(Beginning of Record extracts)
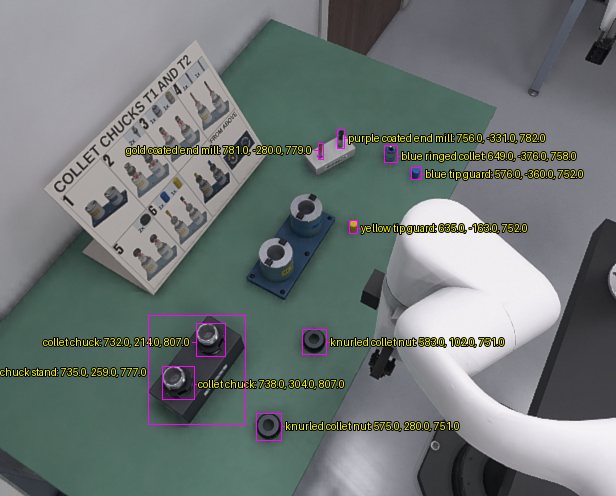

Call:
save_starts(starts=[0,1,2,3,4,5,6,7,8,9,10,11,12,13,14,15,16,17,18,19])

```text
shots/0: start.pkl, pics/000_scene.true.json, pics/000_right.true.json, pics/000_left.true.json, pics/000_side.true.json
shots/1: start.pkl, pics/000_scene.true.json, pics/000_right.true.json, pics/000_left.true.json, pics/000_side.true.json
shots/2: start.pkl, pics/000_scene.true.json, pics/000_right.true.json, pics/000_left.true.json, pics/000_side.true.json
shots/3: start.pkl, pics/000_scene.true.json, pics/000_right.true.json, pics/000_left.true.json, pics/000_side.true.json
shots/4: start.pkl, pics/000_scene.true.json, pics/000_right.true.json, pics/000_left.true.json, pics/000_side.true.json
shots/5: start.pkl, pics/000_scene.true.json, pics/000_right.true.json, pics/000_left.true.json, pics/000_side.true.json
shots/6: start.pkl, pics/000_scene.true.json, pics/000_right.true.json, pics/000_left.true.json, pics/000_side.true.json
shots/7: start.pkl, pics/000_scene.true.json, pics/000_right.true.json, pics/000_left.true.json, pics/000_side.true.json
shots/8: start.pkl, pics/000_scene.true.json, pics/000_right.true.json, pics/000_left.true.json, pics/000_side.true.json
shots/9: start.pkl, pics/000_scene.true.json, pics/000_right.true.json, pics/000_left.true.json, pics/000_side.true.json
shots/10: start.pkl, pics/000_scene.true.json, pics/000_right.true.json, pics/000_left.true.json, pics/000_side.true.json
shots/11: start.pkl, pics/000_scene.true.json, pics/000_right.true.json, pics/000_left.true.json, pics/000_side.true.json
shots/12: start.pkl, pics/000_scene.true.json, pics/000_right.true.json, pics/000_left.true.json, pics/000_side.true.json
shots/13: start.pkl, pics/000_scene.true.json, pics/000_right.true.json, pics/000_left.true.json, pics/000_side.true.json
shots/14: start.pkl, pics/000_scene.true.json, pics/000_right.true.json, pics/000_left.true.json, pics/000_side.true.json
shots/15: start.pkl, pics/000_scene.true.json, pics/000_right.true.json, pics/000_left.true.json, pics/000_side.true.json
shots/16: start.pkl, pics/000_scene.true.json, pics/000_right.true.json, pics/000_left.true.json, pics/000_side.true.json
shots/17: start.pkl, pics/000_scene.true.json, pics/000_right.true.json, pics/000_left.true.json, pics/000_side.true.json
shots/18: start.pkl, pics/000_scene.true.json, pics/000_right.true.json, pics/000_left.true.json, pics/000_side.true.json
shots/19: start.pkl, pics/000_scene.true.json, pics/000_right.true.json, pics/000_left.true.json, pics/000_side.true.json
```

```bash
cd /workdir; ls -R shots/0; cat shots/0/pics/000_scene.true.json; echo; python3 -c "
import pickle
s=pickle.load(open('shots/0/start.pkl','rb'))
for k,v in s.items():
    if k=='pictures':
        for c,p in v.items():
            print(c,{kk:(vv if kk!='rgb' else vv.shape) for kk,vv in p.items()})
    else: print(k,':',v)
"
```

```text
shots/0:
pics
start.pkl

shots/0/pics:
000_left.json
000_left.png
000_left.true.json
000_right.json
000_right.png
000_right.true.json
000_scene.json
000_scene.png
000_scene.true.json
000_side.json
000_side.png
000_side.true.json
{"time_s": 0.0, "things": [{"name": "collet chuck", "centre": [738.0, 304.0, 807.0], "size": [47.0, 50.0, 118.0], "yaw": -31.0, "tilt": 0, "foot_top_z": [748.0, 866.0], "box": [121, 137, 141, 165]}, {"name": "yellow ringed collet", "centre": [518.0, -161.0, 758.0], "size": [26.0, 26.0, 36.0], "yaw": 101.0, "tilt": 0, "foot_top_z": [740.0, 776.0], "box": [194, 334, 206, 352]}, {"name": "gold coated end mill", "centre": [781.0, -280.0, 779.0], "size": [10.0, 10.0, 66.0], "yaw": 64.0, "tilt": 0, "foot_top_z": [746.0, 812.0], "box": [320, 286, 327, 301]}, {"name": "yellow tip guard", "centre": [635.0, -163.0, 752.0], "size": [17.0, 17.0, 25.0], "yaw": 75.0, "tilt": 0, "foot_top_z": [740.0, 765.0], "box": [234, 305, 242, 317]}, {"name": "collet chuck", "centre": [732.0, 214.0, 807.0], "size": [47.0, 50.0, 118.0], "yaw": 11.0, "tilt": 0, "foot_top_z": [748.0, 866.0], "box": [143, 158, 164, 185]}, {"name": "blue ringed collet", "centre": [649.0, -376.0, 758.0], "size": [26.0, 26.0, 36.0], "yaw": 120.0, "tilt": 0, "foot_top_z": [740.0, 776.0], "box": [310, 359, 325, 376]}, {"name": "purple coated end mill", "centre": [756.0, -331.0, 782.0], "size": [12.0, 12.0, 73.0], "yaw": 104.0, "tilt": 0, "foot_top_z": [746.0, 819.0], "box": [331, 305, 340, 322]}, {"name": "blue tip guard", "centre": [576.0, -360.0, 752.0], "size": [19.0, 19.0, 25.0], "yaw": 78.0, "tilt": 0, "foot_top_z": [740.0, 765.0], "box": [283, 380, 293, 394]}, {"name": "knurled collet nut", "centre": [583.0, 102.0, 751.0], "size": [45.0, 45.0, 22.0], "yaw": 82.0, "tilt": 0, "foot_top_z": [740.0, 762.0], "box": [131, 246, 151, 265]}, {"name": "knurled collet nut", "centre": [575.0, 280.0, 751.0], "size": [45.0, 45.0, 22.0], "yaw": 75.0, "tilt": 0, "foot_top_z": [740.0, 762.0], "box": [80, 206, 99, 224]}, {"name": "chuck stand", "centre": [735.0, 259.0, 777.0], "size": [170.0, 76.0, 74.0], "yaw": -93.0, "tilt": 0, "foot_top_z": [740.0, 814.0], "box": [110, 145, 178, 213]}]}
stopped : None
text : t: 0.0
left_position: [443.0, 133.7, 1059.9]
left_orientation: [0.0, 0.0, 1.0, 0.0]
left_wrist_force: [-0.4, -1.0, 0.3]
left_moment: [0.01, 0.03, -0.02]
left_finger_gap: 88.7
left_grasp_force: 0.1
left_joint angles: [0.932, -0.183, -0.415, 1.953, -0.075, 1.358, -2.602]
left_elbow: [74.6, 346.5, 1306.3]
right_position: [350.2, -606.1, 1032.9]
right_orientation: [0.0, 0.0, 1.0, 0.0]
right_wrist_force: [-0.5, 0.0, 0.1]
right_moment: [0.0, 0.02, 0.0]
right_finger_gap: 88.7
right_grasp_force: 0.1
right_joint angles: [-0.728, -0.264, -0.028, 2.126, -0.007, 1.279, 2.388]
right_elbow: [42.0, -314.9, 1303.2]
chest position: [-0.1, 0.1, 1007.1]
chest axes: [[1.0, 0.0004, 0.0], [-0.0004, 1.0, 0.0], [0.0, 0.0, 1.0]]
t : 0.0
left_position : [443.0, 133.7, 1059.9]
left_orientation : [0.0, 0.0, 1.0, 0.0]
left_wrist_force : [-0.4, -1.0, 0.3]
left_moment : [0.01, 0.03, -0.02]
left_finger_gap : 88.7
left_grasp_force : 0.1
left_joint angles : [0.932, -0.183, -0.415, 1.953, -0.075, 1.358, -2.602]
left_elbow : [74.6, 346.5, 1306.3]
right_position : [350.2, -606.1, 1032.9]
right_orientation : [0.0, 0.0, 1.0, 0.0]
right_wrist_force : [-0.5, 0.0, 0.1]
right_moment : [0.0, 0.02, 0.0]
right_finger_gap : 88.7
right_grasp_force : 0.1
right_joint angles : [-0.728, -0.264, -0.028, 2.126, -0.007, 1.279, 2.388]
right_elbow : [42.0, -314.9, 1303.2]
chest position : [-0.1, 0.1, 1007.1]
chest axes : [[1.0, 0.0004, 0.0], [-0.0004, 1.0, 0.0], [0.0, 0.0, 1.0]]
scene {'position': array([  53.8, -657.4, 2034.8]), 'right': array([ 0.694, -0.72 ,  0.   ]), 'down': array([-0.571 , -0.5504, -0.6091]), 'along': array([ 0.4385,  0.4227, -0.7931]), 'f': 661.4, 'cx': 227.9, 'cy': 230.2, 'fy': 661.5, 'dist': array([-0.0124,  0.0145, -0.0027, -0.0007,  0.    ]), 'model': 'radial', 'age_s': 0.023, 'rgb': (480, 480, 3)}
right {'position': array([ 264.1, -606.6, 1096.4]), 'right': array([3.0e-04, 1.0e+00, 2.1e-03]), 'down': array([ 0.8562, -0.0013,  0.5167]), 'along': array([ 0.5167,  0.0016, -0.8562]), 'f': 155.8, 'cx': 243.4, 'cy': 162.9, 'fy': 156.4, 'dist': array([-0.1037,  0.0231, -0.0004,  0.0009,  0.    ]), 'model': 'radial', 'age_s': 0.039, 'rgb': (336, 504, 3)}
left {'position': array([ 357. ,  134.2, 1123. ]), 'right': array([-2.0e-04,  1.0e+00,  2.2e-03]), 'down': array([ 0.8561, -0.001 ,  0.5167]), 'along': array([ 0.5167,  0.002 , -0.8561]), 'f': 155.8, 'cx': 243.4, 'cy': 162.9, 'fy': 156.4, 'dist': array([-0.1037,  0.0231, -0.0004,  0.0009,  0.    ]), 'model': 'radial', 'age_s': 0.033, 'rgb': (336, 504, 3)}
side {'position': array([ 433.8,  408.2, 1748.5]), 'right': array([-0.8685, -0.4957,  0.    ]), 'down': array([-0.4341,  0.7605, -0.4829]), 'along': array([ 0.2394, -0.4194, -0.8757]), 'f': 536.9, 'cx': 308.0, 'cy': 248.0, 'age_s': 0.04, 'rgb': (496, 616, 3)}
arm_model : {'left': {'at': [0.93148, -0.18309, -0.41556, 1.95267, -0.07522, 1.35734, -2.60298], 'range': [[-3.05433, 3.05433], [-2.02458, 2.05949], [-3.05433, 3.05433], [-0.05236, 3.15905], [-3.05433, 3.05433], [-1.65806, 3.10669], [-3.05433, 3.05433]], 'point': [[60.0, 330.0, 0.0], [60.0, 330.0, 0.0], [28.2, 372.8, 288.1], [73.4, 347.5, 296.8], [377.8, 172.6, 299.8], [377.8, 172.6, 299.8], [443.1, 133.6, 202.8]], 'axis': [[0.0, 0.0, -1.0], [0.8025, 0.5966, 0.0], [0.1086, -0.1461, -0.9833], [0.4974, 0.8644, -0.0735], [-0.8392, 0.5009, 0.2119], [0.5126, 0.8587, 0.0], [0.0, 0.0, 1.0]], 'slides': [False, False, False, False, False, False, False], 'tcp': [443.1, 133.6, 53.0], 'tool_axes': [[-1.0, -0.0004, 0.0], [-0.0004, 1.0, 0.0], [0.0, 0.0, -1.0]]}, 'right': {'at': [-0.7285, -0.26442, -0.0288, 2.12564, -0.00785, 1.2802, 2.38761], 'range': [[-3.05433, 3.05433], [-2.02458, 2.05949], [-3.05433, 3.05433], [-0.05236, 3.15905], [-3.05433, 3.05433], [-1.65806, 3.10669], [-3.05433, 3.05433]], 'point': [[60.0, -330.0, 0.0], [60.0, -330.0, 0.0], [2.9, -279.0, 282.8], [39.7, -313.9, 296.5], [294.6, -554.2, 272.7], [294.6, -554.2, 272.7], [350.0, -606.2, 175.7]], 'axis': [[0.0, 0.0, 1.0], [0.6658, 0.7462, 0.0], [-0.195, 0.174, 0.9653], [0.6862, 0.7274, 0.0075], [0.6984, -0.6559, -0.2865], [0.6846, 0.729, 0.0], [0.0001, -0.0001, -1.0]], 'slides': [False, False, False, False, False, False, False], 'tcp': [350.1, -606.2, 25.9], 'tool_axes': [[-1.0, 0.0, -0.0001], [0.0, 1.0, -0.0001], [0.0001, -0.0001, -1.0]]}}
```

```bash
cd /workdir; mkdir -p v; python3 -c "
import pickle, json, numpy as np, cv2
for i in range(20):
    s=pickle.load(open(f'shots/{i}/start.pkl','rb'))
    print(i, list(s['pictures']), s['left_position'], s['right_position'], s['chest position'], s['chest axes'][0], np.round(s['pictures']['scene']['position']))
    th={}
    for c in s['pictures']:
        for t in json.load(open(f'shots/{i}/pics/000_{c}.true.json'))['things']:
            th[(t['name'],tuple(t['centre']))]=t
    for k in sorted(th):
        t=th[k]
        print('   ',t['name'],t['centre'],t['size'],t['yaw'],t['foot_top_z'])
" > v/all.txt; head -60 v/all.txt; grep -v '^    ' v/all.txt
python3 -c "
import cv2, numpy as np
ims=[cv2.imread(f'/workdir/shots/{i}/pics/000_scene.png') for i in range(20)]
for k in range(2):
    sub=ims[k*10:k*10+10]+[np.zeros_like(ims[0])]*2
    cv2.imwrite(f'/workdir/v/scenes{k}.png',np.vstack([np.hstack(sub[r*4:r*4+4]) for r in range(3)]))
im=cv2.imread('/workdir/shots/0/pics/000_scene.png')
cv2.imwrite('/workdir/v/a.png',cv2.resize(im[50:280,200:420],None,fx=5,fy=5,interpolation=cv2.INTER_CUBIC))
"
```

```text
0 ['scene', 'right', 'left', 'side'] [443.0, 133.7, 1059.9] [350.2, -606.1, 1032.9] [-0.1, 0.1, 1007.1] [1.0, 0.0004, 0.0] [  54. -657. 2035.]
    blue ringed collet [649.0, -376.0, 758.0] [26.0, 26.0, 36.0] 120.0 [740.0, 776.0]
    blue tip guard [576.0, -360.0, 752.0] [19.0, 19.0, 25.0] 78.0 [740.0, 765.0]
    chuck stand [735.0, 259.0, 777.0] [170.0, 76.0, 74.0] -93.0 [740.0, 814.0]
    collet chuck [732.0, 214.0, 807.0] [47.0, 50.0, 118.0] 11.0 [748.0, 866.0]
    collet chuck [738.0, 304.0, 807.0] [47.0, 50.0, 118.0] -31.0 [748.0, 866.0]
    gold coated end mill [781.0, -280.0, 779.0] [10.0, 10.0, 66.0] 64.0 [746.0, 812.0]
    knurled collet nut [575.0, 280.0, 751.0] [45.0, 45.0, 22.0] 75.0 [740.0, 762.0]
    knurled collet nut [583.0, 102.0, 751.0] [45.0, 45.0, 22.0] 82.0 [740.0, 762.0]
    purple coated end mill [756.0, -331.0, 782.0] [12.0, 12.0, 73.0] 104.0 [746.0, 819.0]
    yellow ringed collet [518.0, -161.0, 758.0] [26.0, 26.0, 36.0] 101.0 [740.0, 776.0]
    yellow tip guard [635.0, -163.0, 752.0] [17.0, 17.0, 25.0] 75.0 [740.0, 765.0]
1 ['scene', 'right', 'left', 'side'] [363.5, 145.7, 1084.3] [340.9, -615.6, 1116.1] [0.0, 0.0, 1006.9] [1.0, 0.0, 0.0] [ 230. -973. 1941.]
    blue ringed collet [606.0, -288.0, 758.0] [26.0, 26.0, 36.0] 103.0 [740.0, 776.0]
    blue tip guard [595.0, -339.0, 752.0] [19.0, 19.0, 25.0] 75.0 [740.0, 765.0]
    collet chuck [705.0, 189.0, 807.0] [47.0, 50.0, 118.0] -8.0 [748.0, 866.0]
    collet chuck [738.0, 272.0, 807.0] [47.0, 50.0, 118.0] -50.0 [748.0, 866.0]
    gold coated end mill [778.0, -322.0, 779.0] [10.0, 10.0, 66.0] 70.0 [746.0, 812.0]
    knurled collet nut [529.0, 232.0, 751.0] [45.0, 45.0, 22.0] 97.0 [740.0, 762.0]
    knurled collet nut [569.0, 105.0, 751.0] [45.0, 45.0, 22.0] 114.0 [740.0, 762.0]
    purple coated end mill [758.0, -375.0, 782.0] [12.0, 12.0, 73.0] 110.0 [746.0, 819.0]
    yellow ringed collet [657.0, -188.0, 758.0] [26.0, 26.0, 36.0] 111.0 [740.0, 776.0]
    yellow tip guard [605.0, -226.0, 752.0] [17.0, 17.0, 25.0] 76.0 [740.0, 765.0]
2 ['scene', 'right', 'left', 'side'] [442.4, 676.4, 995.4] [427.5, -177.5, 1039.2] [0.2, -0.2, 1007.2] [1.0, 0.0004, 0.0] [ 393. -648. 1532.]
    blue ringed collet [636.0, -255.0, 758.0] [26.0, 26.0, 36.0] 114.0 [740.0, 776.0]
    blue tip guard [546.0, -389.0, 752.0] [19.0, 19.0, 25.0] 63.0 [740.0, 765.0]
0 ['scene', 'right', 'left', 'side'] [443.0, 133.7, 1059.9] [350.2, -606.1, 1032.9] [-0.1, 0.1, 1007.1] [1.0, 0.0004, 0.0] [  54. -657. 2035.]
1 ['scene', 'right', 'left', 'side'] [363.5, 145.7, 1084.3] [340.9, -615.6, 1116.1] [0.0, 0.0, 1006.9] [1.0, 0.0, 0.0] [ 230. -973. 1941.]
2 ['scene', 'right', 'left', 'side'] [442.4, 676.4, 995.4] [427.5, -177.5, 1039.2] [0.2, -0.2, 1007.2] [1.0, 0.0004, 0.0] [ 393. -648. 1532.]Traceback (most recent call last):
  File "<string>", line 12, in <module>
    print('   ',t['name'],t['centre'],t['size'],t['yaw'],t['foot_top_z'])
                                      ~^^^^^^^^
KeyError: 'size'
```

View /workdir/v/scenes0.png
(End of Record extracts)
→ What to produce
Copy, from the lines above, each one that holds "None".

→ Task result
stopped : None
cv2.imwrite('/workdir/v/a.png',cv2.resize(im[50:280,200:420],None,fx=5,fy=5,interpolation=cv2.INTER_CUBIC))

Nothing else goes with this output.